CLARIFICATION OF THE MYTH -

The Moon and the Bonfire "(1950) there is the arrival of man and writer Pavese. Developed in the novel are all his favorite themes: the myth and the search for lost childhood, love for the hills of the Langhe, the intrusion of the bourgeois world of the hills, the political issue (the bitter opinion of the Nuto triumphant clericalism and the failure of the hopes born with the Resistance), the theme of loneliness, America and the sea, the reason for the escape and the sudden return and dialogue between children and adults (Anguilla and Cinta).

11 novel expressed ¬ reached but entirely terrestrial and clarification of myths.

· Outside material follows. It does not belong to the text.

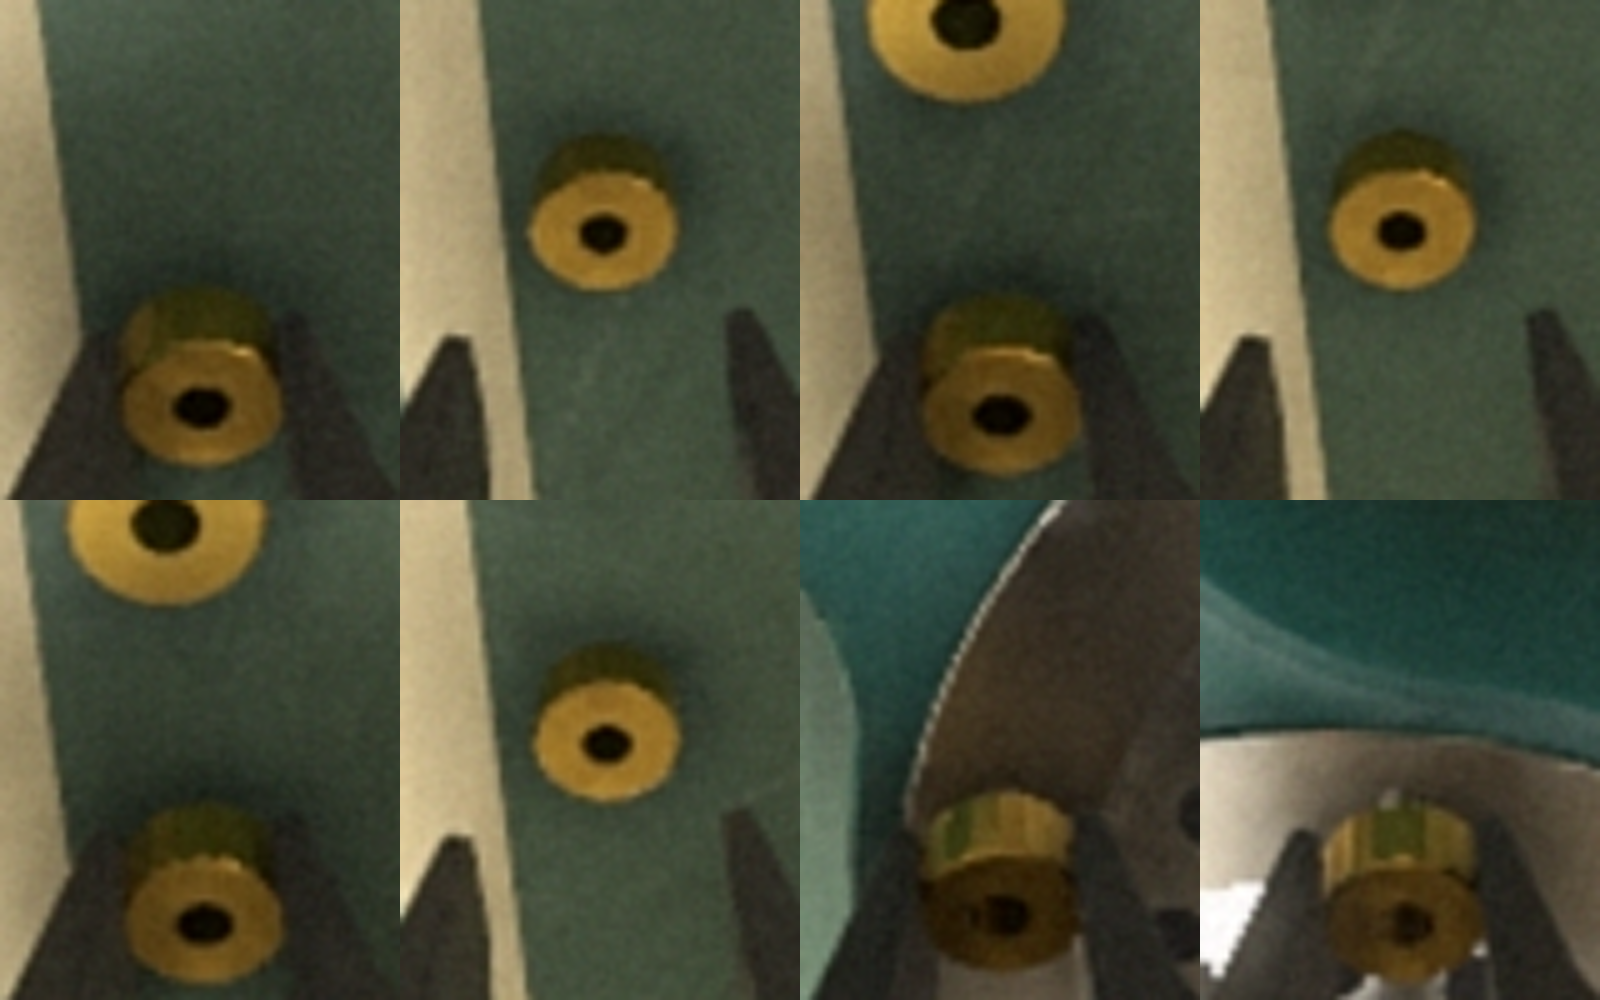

Pavese brought to light all its mystery. From now on, he will no longer possi ¬ bile write. Writing is, in fact, rationalize and clarify the myths, "inventing a style," where the term 'style' is the reality of the teller. And in his recount
¬ tares, Cesare - Anguilla is the one and unsustainable ¬ replaced in character. For

Nuto (Pinolo Scaglione, his favorite co ¬ love, he was born in St. Stephen Belbo) the maturity is positively intended, while Pave ¬ if it means the liquidation of the unconscious drives, emptying the existential, the Final deprivation myths, illustrated ¬ sions vital, and that, ultimately, despair, loneliness total, the fal-food existence.

In each the writer thinks of re ¬ find the roots of his character and his speech, and with them the "voice" to save him from the "dark evil" that is now closely followed by the at. The artistic result is the happiest. For he is the suc ¬ cess mundane (Premio Strega 1950).

He was not successful, however, the action you ¬ therapeutic action of the book, emphasized that even a fever of self-destruction of the writer in the short months that preceded the voluntary mor ¬ you. In recent months

Pavese do feel like a heights ¬ ' rifle shot, "a feeling which is thus described in his diary:" To have written something that leaves you shaken and still parched, empty ¬ all Committee yourself, not only where you downloaded all you know about yourself, but what I suspect and suppose, and bouncing, ghosts, the unconscious - it fat with a long ¬ to fatigue and tension, with tremors and caution of days and sudden discoveries and failures and to stiffen ¬ tut ta life on that point - realizing that all this is nothing like a human sign, a word, a presence not accept it, the warm - and die of cold - talk to the desert - just be night and day like a dead man. " (The "art of living" June 27, 1946, Einaudi, To ¬ rhino 1974, p.. 289-90).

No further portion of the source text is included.